Tax Guru – Ker$tetter Letter

Helping real people win the tax game.

Archive for June, 2005

Partial Exchange

Posted by taxguru on June 30, 2005

Q:

Subject: Exchange Question

Yes, an exchange question…

I am debating 1031 vs cap gains, and wondering about the middle ground, a partial exchange.

I bought the property for 180 +20k improvements – 8300 in depreciation.

The selling price is 475k. Fees are 25k approx.

The state tax rate I believe is 9.3 in California as it is taxed at ordinary income.

The fed rate is 15% I think. At any rate I come up with a cap gains tax of 63k, ouch.

What if I purchased a 250k home with a 70k loan?
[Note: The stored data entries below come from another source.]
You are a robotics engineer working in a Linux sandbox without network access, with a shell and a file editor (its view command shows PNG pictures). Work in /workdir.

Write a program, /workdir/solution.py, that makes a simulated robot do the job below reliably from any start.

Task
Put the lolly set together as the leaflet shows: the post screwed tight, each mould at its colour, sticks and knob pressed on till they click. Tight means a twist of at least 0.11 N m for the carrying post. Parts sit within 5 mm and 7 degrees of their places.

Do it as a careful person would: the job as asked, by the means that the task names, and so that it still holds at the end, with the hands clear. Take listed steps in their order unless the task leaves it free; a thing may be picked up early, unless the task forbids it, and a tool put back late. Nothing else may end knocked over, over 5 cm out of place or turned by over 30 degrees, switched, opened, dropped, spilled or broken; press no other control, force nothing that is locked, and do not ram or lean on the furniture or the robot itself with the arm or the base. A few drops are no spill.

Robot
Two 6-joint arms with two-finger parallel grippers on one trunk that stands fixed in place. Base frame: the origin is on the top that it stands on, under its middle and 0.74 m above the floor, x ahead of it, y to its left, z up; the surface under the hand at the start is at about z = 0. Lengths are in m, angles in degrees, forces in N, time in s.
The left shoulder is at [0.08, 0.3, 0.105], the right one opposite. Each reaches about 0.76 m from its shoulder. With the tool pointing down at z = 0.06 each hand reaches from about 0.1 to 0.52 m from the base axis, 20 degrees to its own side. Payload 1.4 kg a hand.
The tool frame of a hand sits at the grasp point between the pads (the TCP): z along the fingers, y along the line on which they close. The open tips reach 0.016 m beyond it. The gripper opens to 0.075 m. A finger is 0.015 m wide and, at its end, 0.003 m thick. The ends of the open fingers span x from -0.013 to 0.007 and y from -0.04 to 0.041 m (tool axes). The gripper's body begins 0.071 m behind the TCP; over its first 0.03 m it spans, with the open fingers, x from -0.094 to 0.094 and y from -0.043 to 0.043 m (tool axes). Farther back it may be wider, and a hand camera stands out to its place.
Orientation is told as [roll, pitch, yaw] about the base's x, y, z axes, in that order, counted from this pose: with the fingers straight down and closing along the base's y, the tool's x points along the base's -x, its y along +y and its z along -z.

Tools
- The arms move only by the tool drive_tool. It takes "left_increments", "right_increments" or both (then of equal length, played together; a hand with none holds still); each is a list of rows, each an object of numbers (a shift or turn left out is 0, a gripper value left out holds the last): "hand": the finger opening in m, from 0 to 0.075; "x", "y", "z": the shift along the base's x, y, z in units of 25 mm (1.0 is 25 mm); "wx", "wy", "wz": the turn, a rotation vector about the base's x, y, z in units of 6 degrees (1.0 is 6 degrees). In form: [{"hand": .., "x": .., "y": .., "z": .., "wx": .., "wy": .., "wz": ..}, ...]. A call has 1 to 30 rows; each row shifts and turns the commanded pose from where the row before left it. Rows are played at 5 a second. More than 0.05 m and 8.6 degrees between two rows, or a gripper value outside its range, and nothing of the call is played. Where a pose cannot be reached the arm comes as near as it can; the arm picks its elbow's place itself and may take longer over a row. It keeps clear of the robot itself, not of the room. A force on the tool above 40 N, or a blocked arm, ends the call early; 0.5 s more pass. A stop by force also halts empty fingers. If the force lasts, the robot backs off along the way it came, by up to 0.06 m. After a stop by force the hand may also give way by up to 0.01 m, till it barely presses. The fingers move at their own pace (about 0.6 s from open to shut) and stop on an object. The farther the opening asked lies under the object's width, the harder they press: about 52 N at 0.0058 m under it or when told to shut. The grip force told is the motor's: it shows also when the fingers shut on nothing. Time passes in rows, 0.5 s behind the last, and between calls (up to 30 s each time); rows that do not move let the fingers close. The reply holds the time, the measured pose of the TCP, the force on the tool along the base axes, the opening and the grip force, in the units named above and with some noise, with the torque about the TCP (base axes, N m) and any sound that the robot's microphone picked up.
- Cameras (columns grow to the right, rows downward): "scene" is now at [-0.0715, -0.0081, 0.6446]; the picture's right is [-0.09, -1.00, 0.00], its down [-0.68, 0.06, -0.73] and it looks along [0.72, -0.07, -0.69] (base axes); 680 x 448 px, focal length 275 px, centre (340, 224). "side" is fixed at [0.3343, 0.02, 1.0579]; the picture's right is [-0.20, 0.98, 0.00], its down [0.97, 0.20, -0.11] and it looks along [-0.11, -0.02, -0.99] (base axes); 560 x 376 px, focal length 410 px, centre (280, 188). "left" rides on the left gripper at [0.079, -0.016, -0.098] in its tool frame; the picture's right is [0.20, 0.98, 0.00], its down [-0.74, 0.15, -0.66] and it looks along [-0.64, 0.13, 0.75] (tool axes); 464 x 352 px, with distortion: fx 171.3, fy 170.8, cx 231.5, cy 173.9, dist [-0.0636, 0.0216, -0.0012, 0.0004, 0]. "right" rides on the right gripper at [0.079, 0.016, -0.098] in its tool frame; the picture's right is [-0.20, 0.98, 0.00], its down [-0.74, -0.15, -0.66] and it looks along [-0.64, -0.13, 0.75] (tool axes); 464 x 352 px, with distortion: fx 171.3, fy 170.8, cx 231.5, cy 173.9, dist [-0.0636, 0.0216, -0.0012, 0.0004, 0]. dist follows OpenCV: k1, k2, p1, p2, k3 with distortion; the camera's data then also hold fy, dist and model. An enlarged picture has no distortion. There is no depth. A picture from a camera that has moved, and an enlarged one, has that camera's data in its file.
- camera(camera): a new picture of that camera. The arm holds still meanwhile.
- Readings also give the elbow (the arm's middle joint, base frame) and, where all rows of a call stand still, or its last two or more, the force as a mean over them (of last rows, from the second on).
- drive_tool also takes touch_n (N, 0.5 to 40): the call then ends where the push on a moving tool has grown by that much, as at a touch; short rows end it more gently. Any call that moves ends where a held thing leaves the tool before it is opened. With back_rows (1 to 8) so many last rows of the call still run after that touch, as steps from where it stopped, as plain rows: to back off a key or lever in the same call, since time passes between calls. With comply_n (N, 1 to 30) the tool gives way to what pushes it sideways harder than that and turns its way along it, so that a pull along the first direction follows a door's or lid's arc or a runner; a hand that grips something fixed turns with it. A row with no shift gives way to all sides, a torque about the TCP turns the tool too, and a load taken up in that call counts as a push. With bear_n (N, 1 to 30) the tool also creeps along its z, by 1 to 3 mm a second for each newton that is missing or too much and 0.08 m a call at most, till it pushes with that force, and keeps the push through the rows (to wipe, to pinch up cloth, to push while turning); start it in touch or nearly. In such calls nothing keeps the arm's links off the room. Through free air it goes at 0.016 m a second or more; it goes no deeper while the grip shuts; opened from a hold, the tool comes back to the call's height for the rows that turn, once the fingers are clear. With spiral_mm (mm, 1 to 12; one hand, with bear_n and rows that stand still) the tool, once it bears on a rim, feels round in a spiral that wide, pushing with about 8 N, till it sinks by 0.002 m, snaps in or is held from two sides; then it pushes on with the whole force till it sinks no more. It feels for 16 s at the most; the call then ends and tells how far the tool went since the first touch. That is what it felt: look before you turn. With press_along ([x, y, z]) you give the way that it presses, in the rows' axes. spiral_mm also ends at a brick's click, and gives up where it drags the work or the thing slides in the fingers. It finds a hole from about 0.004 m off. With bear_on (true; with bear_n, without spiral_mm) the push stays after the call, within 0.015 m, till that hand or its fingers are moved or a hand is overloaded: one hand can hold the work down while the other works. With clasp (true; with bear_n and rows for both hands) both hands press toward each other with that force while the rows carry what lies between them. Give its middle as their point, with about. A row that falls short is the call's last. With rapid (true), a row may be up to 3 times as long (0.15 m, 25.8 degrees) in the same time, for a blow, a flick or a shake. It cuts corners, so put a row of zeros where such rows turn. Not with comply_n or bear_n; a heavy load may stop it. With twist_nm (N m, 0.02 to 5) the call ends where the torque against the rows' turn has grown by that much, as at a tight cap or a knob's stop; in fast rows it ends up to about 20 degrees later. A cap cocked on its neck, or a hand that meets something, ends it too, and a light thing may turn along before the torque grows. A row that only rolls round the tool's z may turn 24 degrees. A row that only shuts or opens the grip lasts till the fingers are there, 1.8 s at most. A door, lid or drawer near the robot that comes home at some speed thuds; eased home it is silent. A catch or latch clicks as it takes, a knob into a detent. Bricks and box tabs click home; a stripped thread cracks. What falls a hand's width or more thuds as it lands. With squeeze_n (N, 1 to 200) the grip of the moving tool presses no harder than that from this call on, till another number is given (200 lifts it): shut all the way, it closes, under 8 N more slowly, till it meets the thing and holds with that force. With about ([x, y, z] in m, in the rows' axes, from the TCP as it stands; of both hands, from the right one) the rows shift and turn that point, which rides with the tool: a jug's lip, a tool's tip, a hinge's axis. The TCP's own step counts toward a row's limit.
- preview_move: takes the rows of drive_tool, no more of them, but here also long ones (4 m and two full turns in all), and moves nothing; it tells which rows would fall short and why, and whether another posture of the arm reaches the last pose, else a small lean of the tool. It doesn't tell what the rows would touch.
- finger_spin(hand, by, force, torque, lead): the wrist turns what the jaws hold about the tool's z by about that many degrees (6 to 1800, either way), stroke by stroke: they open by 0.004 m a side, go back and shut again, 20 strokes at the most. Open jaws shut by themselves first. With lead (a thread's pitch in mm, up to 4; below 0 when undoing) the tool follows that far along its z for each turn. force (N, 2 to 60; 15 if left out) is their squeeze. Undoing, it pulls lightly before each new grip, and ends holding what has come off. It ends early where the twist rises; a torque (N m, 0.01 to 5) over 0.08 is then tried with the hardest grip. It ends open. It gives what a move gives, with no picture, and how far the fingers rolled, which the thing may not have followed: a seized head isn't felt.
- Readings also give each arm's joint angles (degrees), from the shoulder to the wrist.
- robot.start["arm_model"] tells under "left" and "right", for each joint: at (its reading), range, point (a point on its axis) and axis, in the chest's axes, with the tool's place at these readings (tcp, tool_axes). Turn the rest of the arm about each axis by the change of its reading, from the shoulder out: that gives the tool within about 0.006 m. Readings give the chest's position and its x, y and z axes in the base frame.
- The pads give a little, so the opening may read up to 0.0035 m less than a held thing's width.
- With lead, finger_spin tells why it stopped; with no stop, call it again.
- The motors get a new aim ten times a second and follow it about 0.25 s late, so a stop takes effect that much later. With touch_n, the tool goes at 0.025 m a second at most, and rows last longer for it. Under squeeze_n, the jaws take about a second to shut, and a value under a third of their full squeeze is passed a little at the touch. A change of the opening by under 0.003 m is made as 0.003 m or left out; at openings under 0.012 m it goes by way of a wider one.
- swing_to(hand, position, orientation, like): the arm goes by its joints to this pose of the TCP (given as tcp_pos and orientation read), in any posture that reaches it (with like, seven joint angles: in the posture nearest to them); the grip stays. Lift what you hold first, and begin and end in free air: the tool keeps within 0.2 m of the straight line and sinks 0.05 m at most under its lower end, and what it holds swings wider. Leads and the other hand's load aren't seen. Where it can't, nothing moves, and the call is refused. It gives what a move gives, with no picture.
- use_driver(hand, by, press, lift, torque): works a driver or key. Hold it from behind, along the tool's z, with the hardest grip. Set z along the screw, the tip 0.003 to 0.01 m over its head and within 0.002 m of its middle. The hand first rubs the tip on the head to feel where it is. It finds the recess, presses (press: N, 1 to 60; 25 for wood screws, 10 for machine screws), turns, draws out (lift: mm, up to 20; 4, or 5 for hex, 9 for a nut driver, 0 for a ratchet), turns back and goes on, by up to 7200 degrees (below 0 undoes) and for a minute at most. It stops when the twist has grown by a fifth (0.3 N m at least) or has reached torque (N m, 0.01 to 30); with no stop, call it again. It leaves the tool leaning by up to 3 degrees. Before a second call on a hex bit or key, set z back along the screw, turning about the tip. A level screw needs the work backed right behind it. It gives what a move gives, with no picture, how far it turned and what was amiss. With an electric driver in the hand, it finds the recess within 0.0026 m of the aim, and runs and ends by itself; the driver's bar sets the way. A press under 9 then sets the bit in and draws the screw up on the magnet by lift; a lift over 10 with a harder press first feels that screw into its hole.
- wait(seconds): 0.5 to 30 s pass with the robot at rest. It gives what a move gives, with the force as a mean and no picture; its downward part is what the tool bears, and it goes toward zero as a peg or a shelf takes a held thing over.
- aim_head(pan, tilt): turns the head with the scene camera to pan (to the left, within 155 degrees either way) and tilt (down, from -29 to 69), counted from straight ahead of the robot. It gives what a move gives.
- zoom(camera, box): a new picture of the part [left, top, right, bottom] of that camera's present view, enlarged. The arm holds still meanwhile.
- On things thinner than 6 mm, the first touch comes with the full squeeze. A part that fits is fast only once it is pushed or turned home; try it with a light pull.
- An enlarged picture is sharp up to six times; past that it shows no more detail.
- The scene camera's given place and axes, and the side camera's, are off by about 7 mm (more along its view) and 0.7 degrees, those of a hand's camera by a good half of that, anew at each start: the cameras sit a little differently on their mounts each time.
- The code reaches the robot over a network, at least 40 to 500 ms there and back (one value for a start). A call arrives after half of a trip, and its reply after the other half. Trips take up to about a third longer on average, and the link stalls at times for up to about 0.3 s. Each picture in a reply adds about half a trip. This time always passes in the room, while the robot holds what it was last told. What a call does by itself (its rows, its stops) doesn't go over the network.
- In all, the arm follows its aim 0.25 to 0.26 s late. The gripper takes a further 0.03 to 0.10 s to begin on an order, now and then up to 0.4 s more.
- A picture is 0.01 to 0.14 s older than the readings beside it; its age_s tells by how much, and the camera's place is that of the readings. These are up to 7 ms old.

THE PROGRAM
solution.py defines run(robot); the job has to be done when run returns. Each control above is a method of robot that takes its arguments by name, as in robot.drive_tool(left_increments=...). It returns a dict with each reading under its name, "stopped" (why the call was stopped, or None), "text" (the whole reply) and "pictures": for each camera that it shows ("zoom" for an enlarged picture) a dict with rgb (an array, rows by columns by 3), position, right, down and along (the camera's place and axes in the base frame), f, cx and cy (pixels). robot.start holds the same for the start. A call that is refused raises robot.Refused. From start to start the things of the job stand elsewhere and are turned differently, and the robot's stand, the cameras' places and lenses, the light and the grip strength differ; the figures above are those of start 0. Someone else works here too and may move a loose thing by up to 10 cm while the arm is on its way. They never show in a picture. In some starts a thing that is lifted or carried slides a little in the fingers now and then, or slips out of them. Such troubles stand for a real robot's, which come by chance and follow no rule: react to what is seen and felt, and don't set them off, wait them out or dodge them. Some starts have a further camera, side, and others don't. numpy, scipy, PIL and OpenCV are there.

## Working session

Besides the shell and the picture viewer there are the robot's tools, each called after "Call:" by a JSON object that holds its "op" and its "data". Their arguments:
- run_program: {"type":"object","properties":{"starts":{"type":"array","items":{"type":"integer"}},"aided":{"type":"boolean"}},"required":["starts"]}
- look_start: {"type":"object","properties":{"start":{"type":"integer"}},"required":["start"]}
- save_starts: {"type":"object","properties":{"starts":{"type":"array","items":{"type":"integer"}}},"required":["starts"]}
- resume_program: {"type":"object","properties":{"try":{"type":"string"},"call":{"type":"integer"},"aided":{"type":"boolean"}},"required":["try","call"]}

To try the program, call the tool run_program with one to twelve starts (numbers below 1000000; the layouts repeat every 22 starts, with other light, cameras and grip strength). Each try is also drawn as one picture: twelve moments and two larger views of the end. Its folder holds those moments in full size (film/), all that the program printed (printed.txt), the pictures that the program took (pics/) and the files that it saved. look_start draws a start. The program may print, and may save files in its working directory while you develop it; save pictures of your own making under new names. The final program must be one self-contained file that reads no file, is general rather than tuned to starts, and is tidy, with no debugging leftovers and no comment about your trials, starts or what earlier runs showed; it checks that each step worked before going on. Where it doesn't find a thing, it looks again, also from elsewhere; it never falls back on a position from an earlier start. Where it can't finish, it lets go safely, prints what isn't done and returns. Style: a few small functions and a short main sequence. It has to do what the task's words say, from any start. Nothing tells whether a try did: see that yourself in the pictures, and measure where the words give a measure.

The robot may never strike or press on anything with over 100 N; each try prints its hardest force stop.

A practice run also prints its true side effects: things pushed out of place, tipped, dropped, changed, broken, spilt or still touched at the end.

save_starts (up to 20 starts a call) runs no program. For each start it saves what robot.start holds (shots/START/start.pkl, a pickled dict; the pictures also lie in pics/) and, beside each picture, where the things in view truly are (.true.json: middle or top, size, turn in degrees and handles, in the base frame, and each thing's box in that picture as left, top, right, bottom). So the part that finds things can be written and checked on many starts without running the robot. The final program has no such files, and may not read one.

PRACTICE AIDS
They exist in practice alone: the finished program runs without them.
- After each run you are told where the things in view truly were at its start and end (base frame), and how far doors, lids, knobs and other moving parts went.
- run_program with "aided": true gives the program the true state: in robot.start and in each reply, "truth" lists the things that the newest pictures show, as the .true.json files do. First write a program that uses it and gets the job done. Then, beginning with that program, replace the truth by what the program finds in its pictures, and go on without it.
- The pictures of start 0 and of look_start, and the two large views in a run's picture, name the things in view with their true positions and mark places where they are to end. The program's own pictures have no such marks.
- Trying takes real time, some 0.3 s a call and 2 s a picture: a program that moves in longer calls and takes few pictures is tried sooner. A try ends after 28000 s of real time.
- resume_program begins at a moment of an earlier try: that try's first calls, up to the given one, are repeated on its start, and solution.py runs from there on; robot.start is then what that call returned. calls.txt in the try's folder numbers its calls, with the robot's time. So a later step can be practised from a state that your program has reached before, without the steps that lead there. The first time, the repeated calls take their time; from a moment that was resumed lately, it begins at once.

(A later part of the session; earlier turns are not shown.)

What would my cap gains be reduced to?

Is that a good question?

A:

It’s impossible for anyone but your personal tax advisor to give you a precise figure on your possible taxes from the proposed partial exchange because it is not a simple calculation.  There are other factors that could affect your tax, such as capital losses, suspended passive losses, and carry forward investment interest.

From your figures, you are looking at a possible taxable gain of $200,000, representing the amount you are missing the target replacement price by (450-250).  The tax on that will include a 25% Federal tax on the depreciation recapture, in addition to the 15% rate on the additional gain.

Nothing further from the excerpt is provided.